At 10:04 AM 03/28/2006, Robert C. McFarlane wrote:

Has anyone seen a clear answer (including input-output aggregate energy balance) on whether a plug-in hybrid methanol (or ethanol) powered vehicle fleet would reduce emisisons in the US below Kyoto requirements?  (I realize that it depends on the fuel mixture, but for a range of mixtures, are there any analyses)?

Bud

Hi, Bud!

Fortunately, this is the kind of thing where sheer logic can get you very far. But it depends on some assumptions, which really need to be spelled out.

 

 

If the electricity generation does not generate CO2, there would be a substantial reduction in CO2 emissions. More precisely, to a high degree of accuracy, gross CO2 emissions would be multiplied by:

(1)  The ratio of CO2 per BTU of methanol or ethanol to the same for gasoline;

(2)  The miles per BTU of today’s average car divided by that of a hybrid;

(3)  The fraction of miles for which a plug-in driver would use the liquid fuel.

 

From what I have seen a reasonable guess would be:

1 * (1/2) * (1/2),

 

i.e. a reduction of gross CO2 by a factor of four.

 

Factor 1 I would look up in the Handbook of Chemistry and Physics if I were at home, but I would be surprised if it were not within about 10-20% of 1. (I actually did look it up about 20 years ago, when I ran EIA’s first carbon tax scenario, but memories do fade..)

Factor 2 depends on how good the hybrid is. There has been hype in the press about the validity of the EPA mpg estimates, but I don’t think it is relevant here, for several reasons. (Above all, it applies equally to hybrid mpg and to conventional mpg, not changing the ratio much). For a best state of the art hybrid—today’s Toyota’s—one could actually compute an “average driving” ratio between the hybrid and the corresponding conventional car. Maybe that’s out there on the web somewhere already. (The gasoline engines in hybrids are very different in some ways from conventional gasoline engines, but for CO2, that’s captured in the mpg data.) I do hope that the rest of the world is closing in on Toyota’s advantage here. For Factor 3, the best data I know of is from IEEE Spectrum, May 2005, where they say it is a factor of two in ordinary use, IF we insist that the plug-in have a 10kwh battery at least, and a home recharger. (We do need standards for this.)

 

 

BUT:

This leaves out two very big factors:

1.   What about CO2 from electricity production?

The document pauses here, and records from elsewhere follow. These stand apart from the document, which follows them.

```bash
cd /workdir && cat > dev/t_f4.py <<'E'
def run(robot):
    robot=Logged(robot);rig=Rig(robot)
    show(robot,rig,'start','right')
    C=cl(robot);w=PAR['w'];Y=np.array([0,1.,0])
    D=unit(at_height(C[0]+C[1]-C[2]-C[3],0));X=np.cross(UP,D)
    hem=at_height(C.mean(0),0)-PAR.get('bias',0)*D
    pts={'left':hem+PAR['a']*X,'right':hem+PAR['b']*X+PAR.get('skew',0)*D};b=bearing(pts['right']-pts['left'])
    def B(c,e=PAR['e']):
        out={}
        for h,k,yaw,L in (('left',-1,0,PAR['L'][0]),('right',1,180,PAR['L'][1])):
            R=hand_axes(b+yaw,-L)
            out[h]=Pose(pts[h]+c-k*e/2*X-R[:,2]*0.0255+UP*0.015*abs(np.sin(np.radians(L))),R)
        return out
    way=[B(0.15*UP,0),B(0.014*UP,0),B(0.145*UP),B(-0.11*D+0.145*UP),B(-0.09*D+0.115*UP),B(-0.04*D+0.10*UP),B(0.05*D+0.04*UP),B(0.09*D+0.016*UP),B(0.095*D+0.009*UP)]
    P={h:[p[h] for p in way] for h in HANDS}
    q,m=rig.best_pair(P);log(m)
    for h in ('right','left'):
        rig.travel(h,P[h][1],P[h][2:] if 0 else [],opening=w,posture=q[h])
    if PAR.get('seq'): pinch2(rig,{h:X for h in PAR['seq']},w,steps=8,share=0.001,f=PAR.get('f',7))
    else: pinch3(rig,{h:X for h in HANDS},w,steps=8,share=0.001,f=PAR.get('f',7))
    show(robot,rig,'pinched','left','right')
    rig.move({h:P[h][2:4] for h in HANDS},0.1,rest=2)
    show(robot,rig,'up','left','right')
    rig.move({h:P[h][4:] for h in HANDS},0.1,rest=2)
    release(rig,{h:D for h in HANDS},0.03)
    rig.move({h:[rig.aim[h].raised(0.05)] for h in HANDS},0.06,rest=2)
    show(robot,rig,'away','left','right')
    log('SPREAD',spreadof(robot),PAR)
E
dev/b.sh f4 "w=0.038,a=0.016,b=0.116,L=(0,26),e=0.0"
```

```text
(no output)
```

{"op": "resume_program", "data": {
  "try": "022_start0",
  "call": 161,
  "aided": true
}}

2.   What about CO2 ABSORBED from ethanol or methanol production?

 

Those in turn depend a whole lot on other very important decisions we need to make. We could do better than the gross calculation, or we could do worse, and it really depends on what we do.

HOW WE COULD DO BETTER:

If the ethanol or methanol (or DME or P-series) came from biofuels production, and if the biofuels production itself did not use CO2-based energy inputs, then the NET CO2 emission EITHER from conventional fuel-flexible cars or from fuel-flexible hybrids would be ZERO. Not just a four-fold reduction; ZERO.

But... the traditional distillation methods for ethanol today are highly energy-intensive. I don’t know exactly how reliable Pimentel’s estimates are... but if the CO2 per BTU of energy INPUT to ethanol production is as large as that of gasoline, we might as well be using gasoline, so far as CO2 is concerned. We are back to the gross CO2 calculation above. In that case, fuel flexibility buys more national security, but not a CO2 improvement.

On the other hand, if we insist on three-way (“GEM”) fuel flexibility, and cut the energy input requirements for biofuel production in half, we really would be doing twice as well as the gross CO2 calculation suggests. And besides... a factor of four is not so bad.

HOW WE COULD DO WORSE:

If we produced the electricity for plug-in hybrids or for biofuel production from traditional coal plants, we could get back to the situation where the only benefit to CO2 comes from the high mpg of hybrids. In fact, the overall CO2 benefit might be even less than that or nothing at all.

To do better, and to keep doing better and to meet our other needs, we really have only two large-scale solutions, in my view. One is a set of solutions involving Stirling technology—especially advanced solar Stirling, as a way to produce electricity at low cost in the daytime, and as a way to provide an energy input to “Cool Water” type Clean Coal plants, to permit zero CO2 emissions and zero long-term CO2 storage. Another is aggressive development of new options that have shown up for space solar power, which some serious aerospace people (in serious companies) believe could be giving us gigawatts in ten years. If truly rational, we would be pushing both as hard as we can (but NOT deviate from technology reality as in some of the historic fantasy technology projects, like perhaps the bulk of the Synfuels Corporation).

We could do it. That could totally zero out the CO2. But we aren’t doing it. For all the talk, we are still basically doing nothing. (Talk is sometimes an important first step but... ). It is certainly another example of how CO2 reduction and national security go hand in hand, extremely closely, once we get down to the reality level. If we ever do.